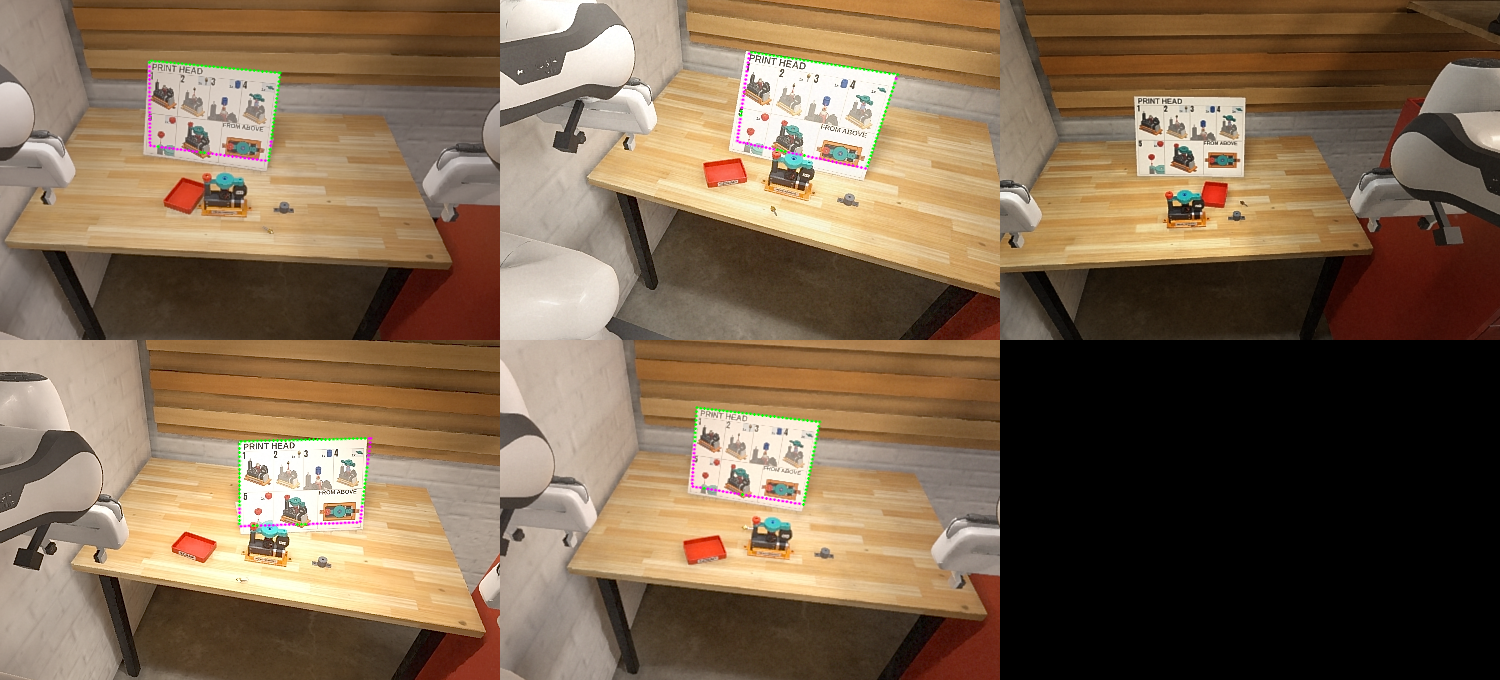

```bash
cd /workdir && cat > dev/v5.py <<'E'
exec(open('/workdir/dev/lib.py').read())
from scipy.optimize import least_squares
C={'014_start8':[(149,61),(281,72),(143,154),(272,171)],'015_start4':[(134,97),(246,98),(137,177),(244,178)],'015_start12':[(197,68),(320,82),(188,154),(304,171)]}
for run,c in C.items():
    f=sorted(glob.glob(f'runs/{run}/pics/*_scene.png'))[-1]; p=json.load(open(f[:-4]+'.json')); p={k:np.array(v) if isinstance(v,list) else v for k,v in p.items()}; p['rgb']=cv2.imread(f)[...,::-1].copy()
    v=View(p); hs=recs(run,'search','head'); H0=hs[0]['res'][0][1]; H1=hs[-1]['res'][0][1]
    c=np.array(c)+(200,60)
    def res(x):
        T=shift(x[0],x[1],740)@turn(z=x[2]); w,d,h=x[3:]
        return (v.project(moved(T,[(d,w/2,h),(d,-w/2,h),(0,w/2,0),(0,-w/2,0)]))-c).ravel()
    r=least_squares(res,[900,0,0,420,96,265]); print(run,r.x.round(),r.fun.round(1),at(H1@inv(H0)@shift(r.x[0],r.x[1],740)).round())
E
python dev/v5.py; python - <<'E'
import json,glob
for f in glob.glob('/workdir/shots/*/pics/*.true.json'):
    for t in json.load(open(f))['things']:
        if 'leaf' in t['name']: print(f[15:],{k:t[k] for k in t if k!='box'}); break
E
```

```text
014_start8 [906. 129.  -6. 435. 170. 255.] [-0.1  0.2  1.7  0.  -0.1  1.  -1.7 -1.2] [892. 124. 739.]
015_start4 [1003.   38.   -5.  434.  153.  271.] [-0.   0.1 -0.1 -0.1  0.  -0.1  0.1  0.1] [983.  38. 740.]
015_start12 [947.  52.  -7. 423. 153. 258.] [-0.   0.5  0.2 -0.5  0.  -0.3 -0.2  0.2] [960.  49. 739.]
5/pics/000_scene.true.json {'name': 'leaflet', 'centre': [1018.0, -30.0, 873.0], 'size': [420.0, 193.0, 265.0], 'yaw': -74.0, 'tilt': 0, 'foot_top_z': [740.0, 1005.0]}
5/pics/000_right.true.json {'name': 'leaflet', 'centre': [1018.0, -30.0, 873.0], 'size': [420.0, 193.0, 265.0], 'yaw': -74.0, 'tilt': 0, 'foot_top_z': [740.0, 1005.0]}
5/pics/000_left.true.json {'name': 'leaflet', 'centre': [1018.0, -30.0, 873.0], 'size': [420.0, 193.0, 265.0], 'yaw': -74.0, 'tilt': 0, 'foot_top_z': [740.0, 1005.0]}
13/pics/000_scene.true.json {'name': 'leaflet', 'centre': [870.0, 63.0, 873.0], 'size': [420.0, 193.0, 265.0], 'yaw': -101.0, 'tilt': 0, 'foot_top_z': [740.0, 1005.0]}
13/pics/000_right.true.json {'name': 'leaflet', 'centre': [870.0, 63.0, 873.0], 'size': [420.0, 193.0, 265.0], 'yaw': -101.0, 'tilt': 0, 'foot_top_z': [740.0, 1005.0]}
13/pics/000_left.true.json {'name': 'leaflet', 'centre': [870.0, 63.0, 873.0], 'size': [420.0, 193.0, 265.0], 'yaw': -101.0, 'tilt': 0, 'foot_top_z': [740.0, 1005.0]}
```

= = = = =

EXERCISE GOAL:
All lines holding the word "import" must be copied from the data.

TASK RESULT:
from scipy.optimize import least_squares
import json,glob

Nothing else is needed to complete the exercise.